The remarks came amid the regime’s October 2023-present war of genocide on the coastal sliver that has so far claimed the lives of nearly 44,000 Palestinians, mostly women and children.

“This unprecedented aggression in modern times evokes scenes from the dark ages of human history, having crossed all red lines and exceeded every expectation of brutality in the modern era,” the Palestinian official lamented.

He also regretted that the regime had added “systematic and dangerous starvation to its aggression, falsely claiming before the world that it allows 250 [aid] trucks into Gaza daily. In reality, the number of trucks is far fewer.”

Hayya, meanwhile, regretted that “scenes of children torn apart, women screaming over their children, and heart-wrenching destruction have failed to stir enough humanity to stop these crimes.”

He decried the United States for vetoing the United Nations Security Council’s resolutions that are aimed at bringing about a potential ceasefire in the war, saying this indicated Washington’s “partnership in the aggression” and a simultaneous siege that the Israeli regime has been enforcing on Gaza.

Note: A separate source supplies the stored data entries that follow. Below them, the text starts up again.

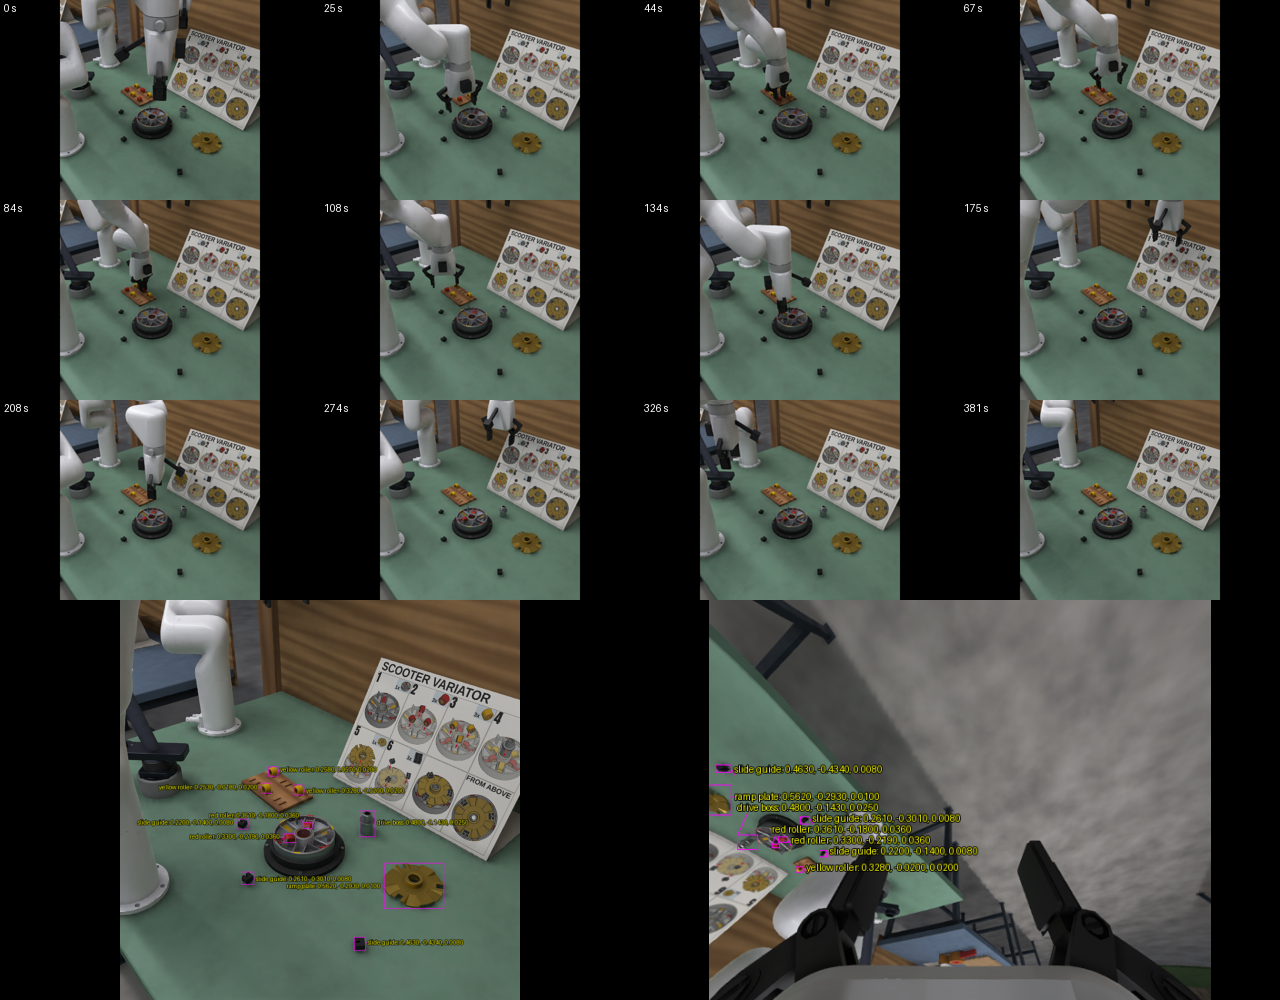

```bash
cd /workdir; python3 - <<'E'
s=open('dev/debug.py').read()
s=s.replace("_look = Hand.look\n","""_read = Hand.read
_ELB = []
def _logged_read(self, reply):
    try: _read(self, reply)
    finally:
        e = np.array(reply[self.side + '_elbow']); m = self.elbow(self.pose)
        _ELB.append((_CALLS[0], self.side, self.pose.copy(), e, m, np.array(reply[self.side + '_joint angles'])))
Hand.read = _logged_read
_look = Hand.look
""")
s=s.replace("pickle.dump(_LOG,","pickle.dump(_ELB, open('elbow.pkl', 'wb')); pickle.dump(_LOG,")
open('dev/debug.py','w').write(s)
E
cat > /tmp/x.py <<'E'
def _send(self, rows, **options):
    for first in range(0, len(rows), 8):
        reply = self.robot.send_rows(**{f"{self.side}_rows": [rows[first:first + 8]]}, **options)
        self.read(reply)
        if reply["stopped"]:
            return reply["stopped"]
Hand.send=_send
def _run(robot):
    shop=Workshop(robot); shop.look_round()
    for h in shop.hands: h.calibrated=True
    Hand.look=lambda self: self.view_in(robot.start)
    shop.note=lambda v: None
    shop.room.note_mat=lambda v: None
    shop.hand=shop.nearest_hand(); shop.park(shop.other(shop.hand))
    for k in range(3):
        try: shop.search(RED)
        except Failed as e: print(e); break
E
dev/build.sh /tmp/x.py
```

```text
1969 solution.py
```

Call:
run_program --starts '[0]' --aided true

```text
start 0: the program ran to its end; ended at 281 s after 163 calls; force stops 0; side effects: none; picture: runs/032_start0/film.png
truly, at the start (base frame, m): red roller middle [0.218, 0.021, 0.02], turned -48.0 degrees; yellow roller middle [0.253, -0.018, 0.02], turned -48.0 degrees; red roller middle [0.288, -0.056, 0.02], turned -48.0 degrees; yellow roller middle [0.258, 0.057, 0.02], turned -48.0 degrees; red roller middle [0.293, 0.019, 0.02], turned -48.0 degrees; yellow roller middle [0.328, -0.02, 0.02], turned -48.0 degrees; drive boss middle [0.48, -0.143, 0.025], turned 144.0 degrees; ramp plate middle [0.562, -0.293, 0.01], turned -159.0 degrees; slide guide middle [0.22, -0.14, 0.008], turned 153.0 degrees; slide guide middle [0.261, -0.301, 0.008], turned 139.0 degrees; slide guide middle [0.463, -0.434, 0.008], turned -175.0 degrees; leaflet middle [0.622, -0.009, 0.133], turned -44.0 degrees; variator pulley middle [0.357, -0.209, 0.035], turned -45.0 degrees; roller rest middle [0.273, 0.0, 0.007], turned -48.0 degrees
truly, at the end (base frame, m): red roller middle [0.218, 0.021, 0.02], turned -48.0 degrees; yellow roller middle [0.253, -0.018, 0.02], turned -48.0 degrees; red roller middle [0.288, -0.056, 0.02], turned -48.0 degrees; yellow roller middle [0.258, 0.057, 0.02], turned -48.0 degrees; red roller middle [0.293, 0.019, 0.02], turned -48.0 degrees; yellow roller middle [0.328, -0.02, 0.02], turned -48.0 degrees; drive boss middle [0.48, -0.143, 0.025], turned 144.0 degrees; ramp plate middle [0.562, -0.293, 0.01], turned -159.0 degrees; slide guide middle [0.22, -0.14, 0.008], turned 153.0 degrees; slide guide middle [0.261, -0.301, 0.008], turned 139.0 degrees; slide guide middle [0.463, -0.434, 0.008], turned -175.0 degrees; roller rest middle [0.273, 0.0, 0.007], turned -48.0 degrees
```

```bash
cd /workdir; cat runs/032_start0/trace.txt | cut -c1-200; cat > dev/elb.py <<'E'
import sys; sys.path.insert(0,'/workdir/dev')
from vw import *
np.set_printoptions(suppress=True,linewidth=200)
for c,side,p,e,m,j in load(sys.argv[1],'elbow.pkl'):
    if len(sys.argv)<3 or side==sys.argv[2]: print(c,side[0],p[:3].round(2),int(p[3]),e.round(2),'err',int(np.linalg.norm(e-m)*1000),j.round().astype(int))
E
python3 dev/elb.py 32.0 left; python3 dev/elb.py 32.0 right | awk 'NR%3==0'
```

Addressing Israeli Prime Minister Benjamin Netanyahu, the official asserted that, despite what the Israeli official is after, Hamas would not hand over the regime’s captives “without [the regime’s] stopping the war.”

He called Netanyahu “the main obstacle” in the way of cessation of the aggression, saying the Israeli premier “blocks any progress for political reasons,” and citing his preventing conclusion of a ceasefire agreement in July.

Hayya also warned that the regime sought to expand the war beyond Gaza, but asserted that its goals are “impossible and will never happen.”

“Today, the enemy exposes its true intentions of extermination and displacement, but it will fail,” he stressed.

“The Palestinian people are resilient and will not surrender, as they believe in their humanitarian and political cause. The enemy and its allies will not succeed in achieving their goals. This steadfast people will endure, and the occupation will not prevail against them.”